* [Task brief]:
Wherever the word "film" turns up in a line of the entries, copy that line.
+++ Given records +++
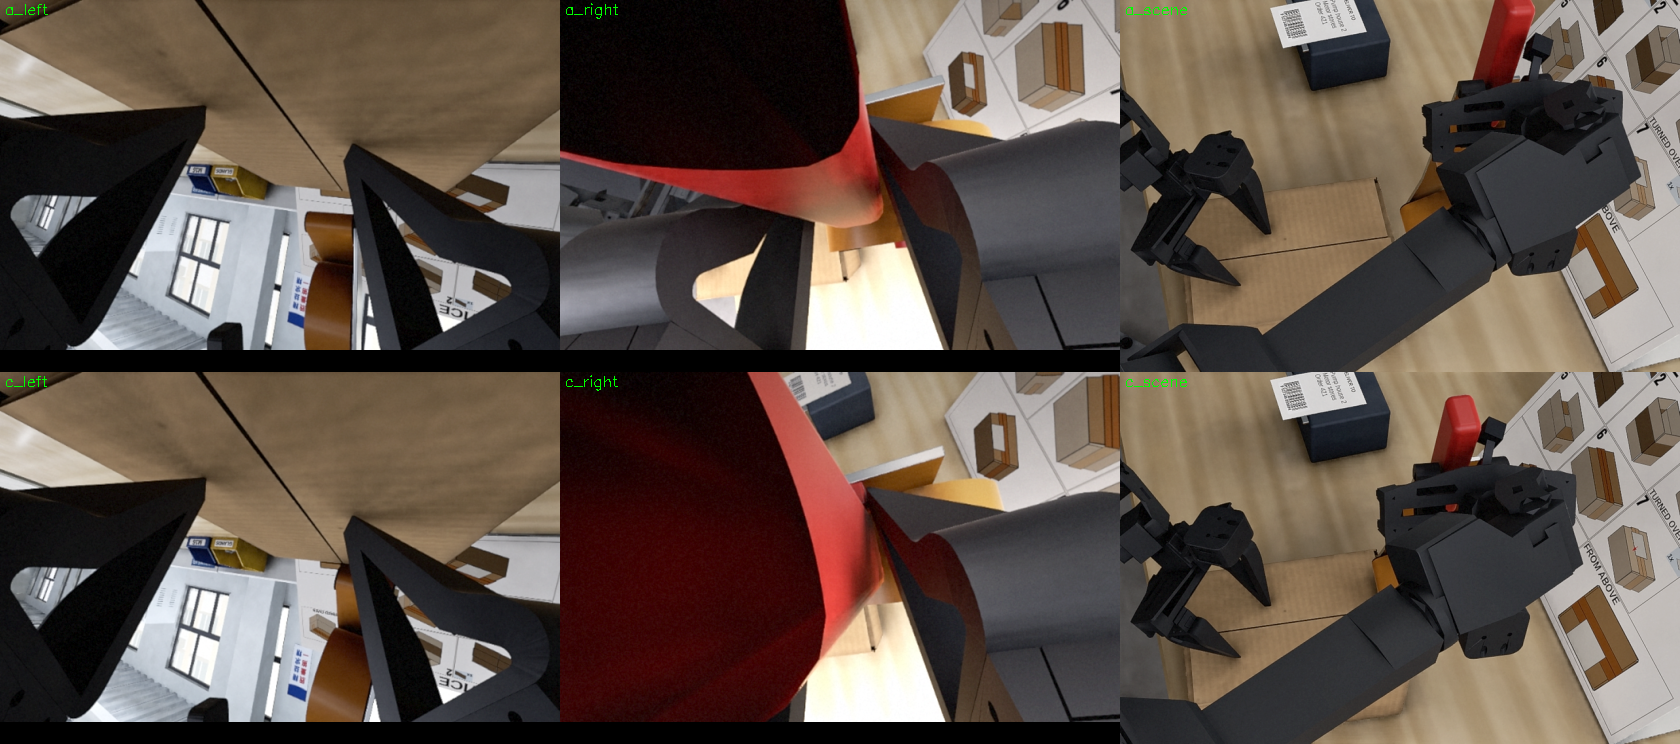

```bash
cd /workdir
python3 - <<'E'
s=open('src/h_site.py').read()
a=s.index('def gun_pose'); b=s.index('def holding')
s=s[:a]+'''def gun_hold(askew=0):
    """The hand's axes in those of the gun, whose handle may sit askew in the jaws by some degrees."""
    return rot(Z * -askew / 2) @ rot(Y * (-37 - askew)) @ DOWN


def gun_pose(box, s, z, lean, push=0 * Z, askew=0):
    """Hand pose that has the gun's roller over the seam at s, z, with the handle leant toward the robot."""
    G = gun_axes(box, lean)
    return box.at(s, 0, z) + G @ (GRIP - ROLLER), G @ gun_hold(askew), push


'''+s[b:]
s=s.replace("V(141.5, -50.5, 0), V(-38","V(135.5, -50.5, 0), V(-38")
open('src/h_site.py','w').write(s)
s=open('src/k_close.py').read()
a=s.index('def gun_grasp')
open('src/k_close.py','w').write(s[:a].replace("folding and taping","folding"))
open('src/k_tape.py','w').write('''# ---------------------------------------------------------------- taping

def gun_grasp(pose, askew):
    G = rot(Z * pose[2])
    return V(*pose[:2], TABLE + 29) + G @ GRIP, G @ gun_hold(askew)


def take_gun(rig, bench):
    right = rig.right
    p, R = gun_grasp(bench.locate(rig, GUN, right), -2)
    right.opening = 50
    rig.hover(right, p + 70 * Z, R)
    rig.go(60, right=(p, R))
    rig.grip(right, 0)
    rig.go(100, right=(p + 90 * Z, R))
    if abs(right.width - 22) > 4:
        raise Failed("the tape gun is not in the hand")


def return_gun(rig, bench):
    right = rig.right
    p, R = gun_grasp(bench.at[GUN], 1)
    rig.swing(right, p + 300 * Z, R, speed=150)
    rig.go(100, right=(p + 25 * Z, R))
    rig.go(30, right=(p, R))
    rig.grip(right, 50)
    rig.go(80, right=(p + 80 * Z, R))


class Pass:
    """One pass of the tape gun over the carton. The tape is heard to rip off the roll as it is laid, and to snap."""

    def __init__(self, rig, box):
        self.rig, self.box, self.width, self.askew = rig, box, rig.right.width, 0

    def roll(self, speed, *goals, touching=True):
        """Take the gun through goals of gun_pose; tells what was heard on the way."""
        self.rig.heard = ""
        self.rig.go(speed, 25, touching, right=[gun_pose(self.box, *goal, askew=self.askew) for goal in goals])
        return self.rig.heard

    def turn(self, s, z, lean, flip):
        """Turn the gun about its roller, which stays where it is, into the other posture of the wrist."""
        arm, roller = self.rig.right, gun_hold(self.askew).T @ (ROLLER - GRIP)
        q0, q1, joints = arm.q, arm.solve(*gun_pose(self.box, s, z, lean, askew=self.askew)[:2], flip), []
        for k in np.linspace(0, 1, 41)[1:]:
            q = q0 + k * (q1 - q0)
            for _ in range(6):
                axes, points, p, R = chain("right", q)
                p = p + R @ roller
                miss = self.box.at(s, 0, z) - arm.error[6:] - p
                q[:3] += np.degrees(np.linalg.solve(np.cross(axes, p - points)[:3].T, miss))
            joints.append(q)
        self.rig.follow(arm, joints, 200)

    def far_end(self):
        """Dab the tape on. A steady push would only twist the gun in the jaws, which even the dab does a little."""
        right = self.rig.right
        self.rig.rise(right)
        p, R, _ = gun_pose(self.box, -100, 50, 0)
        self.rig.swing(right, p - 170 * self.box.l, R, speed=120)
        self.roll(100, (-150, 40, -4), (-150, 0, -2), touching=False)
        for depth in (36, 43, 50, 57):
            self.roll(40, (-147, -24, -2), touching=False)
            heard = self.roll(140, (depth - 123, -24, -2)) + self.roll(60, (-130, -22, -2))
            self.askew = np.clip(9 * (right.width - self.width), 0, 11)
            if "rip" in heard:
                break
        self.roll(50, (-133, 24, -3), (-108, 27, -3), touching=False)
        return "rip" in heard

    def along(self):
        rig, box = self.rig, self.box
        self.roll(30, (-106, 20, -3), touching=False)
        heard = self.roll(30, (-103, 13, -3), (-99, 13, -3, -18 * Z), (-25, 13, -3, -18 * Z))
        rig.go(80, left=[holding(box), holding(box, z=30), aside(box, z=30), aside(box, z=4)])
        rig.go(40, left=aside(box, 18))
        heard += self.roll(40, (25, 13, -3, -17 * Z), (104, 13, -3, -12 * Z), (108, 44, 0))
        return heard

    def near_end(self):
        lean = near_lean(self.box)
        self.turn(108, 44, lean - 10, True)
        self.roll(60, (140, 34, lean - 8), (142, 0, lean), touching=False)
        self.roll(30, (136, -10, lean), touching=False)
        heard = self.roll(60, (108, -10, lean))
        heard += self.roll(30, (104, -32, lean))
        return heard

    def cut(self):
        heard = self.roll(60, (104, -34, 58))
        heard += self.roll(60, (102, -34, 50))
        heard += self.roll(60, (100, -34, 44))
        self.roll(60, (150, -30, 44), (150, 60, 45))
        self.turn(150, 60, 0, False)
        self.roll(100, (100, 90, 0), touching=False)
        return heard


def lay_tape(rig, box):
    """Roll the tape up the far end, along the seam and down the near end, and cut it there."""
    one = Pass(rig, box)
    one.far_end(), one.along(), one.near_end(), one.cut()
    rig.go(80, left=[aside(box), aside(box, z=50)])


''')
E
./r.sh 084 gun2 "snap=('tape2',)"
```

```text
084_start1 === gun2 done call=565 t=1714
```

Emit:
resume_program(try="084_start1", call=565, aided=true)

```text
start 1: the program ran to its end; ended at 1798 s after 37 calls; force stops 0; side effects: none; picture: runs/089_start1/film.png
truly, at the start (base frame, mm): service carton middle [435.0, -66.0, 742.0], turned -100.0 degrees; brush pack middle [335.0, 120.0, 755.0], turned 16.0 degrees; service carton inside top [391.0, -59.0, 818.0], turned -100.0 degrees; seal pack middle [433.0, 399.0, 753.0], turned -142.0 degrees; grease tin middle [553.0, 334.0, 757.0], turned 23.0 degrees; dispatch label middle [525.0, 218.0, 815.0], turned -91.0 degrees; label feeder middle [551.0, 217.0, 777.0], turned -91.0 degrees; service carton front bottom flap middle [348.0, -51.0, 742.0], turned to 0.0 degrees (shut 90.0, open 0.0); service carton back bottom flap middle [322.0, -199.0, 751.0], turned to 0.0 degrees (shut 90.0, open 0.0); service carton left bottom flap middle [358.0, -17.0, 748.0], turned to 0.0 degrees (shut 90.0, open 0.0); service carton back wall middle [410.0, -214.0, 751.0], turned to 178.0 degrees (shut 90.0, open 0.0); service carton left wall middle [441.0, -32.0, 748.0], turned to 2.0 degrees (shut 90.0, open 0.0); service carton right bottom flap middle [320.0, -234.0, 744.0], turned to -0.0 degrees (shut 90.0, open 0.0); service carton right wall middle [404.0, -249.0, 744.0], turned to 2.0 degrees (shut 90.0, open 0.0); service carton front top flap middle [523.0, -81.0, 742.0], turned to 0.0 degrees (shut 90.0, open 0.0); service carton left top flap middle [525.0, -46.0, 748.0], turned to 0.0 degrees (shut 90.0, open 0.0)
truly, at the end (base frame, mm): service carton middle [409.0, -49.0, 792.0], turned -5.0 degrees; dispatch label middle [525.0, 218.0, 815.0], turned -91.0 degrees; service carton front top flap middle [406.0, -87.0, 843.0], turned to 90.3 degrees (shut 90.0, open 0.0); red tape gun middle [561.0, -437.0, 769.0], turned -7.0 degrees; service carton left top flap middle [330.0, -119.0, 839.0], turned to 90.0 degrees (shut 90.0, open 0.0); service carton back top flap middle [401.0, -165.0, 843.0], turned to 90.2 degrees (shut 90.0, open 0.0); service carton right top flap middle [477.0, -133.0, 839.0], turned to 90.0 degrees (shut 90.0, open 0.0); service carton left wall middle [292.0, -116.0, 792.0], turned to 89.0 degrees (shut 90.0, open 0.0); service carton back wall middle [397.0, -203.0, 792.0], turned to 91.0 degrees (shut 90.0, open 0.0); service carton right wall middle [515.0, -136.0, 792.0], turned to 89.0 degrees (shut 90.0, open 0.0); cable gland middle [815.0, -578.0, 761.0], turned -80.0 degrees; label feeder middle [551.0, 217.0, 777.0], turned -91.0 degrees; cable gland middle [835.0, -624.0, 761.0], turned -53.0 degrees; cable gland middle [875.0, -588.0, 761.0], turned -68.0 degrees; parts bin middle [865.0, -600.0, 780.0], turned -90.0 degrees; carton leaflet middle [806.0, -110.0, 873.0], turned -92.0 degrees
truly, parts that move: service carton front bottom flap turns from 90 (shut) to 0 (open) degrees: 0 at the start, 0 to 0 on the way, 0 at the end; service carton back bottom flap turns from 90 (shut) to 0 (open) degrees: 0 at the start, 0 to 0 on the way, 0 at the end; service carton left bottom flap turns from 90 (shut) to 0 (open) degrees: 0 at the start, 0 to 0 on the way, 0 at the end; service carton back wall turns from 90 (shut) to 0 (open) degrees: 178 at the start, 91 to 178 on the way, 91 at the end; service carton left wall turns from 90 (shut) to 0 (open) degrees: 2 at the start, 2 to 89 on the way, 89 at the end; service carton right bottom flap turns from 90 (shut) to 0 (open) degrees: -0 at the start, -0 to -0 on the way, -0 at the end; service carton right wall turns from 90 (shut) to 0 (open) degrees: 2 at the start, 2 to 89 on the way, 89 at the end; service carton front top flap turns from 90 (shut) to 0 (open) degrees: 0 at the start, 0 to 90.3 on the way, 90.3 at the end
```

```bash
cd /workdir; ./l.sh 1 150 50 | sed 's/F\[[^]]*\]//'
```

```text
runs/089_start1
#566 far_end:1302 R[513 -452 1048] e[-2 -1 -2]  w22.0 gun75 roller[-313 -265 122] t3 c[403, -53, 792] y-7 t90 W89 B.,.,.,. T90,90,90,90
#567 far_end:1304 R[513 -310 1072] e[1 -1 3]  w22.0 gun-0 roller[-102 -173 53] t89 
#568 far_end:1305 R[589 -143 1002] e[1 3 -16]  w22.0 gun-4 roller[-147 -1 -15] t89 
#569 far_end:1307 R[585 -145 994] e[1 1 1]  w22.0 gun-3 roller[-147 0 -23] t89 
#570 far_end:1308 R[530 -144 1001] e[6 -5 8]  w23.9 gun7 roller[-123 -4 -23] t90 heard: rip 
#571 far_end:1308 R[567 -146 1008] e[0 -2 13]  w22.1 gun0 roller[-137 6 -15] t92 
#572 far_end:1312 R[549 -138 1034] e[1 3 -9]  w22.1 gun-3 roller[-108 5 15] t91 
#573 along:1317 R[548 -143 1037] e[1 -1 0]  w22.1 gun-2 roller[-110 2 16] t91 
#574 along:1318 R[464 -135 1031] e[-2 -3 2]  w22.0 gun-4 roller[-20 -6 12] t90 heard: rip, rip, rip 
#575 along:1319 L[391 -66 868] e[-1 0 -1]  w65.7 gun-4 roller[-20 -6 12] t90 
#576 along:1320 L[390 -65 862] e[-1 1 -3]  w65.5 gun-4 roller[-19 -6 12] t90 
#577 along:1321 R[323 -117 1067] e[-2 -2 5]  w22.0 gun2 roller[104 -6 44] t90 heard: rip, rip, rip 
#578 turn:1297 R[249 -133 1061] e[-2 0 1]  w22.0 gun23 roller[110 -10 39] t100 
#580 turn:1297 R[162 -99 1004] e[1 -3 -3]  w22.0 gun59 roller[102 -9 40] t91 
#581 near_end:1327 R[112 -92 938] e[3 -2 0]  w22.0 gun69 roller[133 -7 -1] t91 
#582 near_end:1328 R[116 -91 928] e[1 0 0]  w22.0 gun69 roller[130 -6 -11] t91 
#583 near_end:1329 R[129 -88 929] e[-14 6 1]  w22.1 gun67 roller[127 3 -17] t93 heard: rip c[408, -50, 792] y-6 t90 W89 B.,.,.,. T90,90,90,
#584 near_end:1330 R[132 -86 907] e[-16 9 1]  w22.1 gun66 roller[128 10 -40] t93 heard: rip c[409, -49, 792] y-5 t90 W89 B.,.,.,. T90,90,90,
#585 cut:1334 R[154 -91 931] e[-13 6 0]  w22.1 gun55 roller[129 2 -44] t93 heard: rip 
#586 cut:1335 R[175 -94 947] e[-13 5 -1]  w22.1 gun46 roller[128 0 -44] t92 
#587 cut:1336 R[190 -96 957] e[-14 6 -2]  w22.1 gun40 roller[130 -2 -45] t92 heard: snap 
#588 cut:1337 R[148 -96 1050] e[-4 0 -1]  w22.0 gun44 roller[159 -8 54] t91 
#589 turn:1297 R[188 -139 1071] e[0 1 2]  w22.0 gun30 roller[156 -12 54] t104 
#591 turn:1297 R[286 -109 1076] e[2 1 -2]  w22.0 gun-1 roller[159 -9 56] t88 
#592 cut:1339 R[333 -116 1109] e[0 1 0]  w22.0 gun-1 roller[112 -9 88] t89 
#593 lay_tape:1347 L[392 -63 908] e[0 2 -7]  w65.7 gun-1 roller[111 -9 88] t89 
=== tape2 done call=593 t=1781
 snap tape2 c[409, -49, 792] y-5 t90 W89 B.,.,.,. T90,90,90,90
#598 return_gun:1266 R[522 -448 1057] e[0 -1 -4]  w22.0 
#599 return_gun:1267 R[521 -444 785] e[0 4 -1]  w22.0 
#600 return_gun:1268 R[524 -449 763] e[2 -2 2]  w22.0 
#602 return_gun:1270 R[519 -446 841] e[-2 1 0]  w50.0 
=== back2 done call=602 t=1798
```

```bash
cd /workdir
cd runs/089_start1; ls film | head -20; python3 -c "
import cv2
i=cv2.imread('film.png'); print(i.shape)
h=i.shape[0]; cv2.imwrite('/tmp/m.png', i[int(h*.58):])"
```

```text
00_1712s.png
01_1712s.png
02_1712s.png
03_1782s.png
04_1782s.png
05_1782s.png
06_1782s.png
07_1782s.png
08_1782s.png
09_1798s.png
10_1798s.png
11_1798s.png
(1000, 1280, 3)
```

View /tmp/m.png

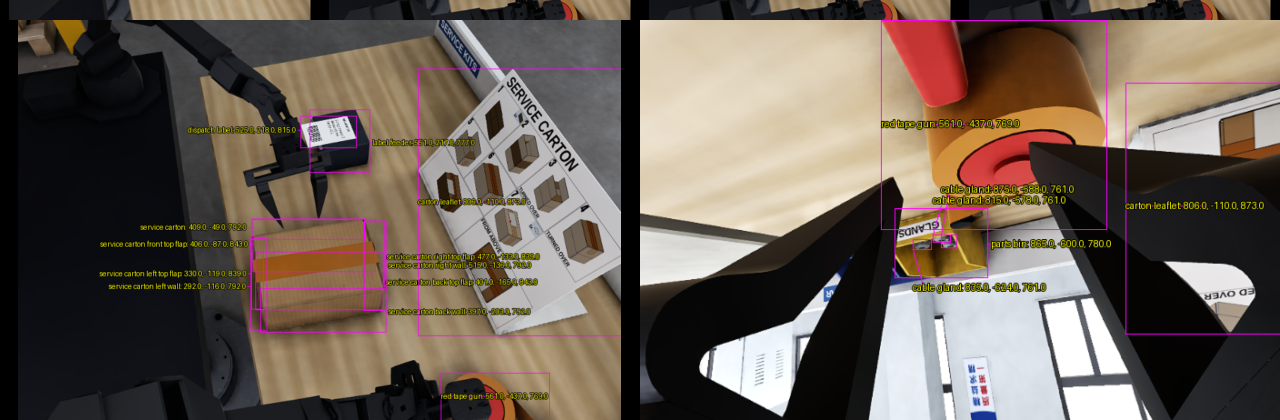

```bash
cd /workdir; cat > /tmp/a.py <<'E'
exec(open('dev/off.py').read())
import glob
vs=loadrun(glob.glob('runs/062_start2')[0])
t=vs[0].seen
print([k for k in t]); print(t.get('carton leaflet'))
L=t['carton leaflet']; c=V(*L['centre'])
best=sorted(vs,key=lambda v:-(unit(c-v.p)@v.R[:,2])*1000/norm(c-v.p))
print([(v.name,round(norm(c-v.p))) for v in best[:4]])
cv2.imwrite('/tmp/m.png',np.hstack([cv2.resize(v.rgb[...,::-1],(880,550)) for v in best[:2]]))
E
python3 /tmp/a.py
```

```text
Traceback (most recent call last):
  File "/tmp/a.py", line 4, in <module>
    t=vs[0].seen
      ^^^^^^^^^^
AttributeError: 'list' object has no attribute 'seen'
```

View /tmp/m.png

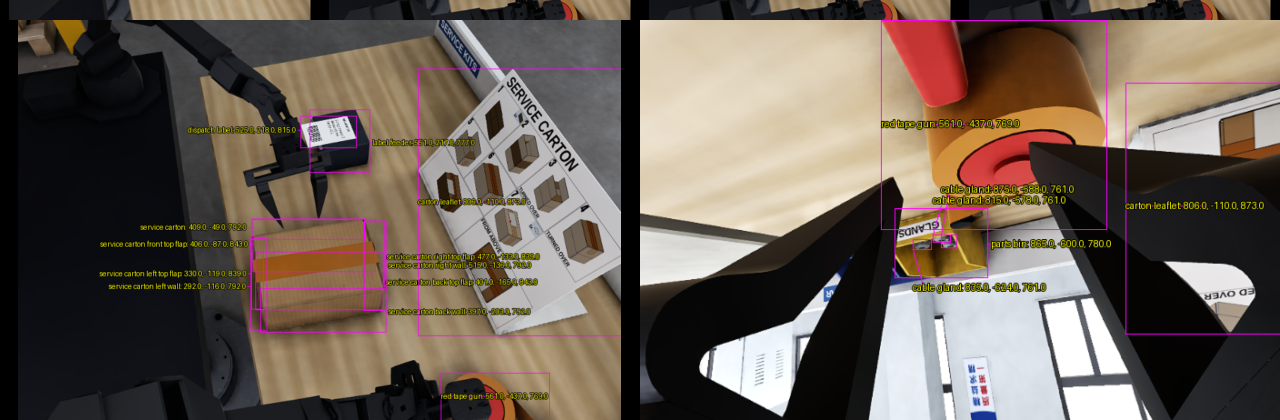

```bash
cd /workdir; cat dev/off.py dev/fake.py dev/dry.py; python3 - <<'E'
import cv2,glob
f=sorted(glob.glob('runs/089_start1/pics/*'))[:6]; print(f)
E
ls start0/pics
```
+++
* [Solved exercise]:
start 1: the program ran to its end; ended at 1798 s after 37 calls; force stops 0; side effects: none; picture: runs/089_start1/film.png
cd runs/089_start1; ls film | head -20; python3 -c "
i=cv2.imread('film.png'); print(i.shape)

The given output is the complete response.